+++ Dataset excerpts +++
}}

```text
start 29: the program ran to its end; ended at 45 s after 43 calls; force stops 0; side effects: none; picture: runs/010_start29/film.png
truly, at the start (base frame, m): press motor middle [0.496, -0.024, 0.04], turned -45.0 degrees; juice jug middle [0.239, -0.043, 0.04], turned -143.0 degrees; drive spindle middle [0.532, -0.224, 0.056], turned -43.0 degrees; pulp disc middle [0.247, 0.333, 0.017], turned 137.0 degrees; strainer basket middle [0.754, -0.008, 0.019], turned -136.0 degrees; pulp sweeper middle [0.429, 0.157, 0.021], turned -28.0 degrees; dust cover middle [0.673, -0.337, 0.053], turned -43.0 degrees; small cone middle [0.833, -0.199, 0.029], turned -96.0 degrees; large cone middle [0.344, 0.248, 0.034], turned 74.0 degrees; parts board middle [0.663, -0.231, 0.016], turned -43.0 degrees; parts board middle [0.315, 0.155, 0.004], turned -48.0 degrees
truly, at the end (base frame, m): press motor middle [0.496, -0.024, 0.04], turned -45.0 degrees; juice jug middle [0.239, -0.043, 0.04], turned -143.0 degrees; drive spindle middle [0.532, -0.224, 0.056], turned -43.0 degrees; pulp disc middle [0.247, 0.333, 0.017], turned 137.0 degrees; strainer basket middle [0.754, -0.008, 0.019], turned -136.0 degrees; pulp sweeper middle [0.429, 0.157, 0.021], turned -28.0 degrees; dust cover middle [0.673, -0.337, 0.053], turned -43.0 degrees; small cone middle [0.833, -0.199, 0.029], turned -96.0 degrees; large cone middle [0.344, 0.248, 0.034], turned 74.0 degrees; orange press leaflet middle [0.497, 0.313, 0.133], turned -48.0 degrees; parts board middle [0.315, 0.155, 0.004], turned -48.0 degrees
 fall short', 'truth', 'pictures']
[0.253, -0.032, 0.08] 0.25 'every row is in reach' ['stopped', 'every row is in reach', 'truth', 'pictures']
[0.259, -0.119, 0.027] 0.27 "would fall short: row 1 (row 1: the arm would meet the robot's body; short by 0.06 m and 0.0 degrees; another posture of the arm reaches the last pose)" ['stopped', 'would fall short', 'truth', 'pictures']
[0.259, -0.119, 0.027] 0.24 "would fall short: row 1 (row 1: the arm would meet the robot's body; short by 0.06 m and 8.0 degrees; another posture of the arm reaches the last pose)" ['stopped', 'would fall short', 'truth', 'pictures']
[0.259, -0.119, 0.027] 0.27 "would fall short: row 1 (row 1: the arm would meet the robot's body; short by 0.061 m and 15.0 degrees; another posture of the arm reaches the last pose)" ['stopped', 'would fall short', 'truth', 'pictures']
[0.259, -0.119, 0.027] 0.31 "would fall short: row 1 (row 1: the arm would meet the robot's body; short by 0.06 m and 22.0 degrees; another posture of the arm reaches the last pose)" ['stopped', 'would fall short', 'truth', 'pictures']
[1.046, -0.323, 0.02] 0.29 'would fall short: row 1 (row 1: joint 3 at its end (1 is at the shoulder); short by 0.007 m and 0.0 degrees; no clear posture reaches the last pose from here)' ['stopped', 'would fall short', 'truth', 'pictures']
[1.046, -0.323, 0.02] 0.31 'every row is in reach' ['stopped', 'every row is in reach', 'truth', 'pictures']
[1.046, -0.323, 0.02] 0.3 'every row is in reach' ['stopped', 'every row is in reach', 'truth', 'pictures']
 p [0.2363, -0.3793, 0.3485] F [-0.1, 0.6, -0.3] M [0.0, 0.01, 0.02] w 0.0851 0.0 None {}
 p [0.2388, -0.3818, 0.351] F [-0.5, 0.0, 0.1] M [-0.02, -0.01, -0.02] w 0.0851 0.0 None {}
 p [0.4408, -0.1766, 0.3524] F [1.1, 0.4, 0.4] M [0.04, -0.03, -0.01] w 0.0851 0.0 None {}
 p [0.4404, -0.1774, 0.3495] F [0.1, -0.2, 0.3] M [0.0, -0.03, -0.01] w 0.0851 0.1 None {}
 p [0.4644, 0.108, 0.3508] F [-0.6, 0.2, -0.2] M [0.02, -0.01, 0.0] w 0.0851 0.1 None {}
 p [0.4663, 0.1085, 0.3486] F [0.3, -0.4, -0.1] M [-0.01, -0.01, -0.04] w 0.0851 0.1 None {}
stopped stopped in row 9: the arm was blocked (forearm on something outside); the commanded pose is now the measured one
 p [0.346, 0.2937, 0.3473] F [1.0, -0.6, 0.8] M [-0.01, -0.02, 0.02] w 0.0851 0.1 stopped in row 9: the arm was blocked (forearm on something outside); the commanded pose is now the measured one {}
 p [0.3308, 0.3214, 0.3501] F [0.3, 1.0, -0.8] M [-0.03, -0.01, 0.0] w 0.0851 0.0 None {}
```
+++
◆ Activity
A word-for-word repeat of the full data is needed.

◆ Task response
}}

```text
start 29: the program ran to its end; ended at 45 s after 43 calls; force stops 0; side effects: none; picture: runs/010_start29/film.png
truly, at the start (base frame, m): press motor middle [0.496, -0.024, 0.04], turned -45.0 degrees; juice jug middle [0.239, -0.043, 0.04], turned -143.0 degrees; drive spindle middle [0.532, -0.224, 0.056], turned -43.0 degrees; pulp disc middle [0.247, 0.333, 0.017], turned 137.0 degrees; strainer basket middle [0.754, -0.008, 0.019], turned -136.0 degrees; pulp sweeper middle [0.429, 0.157, 0.021], turned -28.0 degrees; dust cover middle [0.673, -0.337, 0.053], turned -43.0 degrees; small cone middle [0.833, -0.199, 0.029], turned -96.0 degrees; large cone middle [0.344, 0.248, 0.034], turned 74.0 degrees; parts board middle [0.663, -0.231, 0.016], turned -43.0 degrees; parts board middle [0.315, 0.155, 0.004], turned -48.0 degrees
truly, at the end (base frame, m): press motor middle [0.496, -0.024, 0.04], turned -45.0 degrees; juice jug middle [0.239, -0.043, 0.04], turned -143.0 degrees; drive spindle middle [0.532, -0.224, 0.056], turned -43.0 degrees; pulp disc middle [0.247, 0.333, 0.017], turned 137.0 degrees; strainer basket middle [0.754, -0.008, 0.019], turned -136.0 degrees; pulp sweeper middle [0.429, 0.157, 0.021], turned -28.0 degrees; dust cover middle [0.673, -0.337, 0.053], turned -43.0 degrees; small cone middle [0.833, -0.199, 0.029], turned -96.0 degrees; large cone middle [0.344, 0.248, 0.034], turned 74.0 degrees; orange press leaflet middle [0.497, 0.313, 0.133], turned -48.0 degrees; parts board middle [0.315, 0.155, 0.004], turned -48.0 degrees
 fall short', 'truth', 'pictures']
[0.253, -0.032, 0.08] 0.25 'every row is in reach' ['stopped', 'every row is in reach', 'truth', 'pictures']
[0.259, -0.119, 0.027] 0.27 "would fall short: row 1 (row 1: the arm would meet the robot's body; short by 0.06 m and 0.0 degrees; another posture of the arm reaches the last pose)" ['stopped', 'would fall short', 'truth', 'pictures']
[0.259, -0.119, 0.027] 0.24 "would fall short: row 1 (row 1: the arm would meet the robot's body; short by 0.06 m and 8.0 degrees; another posture of the arm reaches the last pose)" ['stopped', 'would fall short', 'truth', 'pictures']
[0.259, -0.119, 0.027] 0.27 "would fall short: row 1 (row 1: the arm would meet the robot's body; short by 0.061 m and 15.0 degrees; another posture of the arm reaches the last pose)" ['stopped', 'would fall short', 'truth', 'pictures']
[0.259, -0.119, 0.027] 0.31 "would fall short: row 1 (row 1: the arm would meet the robot's body; short by 0.06 m and 22.0 degrees; another posture of the arm reaches the last pose)" ['stopped', 'would fall short', 'truth', 'pictures']
[1.046, -0.323, 0.02] 0.29 'would fall short: row 1 (row 1: joint 3 at its end (1 is at the shoulder); short by 0.007 m and 0.0 degrees; no clear posture reaches the last pose from here)' ['stopped', 'would fall short', 'truth', 'pictures']
[1.046, -0.323, 0.02] 0.31 'every row is in reach' ['stopped', 'every row is in reach', 'truth', 'pictures']
[1.046, -0.323, 0.02] 0.3 'every row is in reach' ['stopped', 'every row is in reach', 'truth', 'pictures']
 p [0.2363, -0.3793, 0.3485] F [-0.1, 0.6, -0.3] M [0.0, 0.01, 0.02] w 0.0851 0.0 None {}
 p [0.2388, -0.3818, 0.351] F [-0.5, 0.0, 0.1] M [-0.02, -0.01, -0.02] w 0.0851 0.0 None {}
 p [0.4408, -0.1766, 0.3524] F [1.1, 0.4, 0.4] M [0.04, -0.03, -0.01] w 0.0851 0.0 None {}
 p [0.4404, -0.1774, 0.3495] F [0.1, -0.2, 0.3] M [0.0, -0.03, -0.01] w 0.0851 0.1 None {}
 p [0.4644, 0.108, 0.3508] F [-0.6, 0.2, -0.2] M [0.02, -0.01, 0.0] w 0.0851 0.1 None {}
 p [0.4663, 0.1085, 0.3486] F [0.3, -0.4, -0.1] M [-0.01, -0.01, -0.04] w 0.0851 0.1 None {}
stopped stopped in row 9: the arm was blocked (forearm on something outside); the commanded pose is now the measured one
 p [0.346, 0.2937, 0.3473] F [1.0, -0.6, 0.8] M [-0.01, -0.02, 0.02] w 0.0851 0.1 stopped in row 9: the arm was blocked (forearm on something outside); the commanded pose is now the measured one {}
 p [0.3308, 0.3214, 0.3501] F [0.3, 1.0, -0.8] M [-0.03, -0.01, 0.0] w 0.0851 0.0 None {}
```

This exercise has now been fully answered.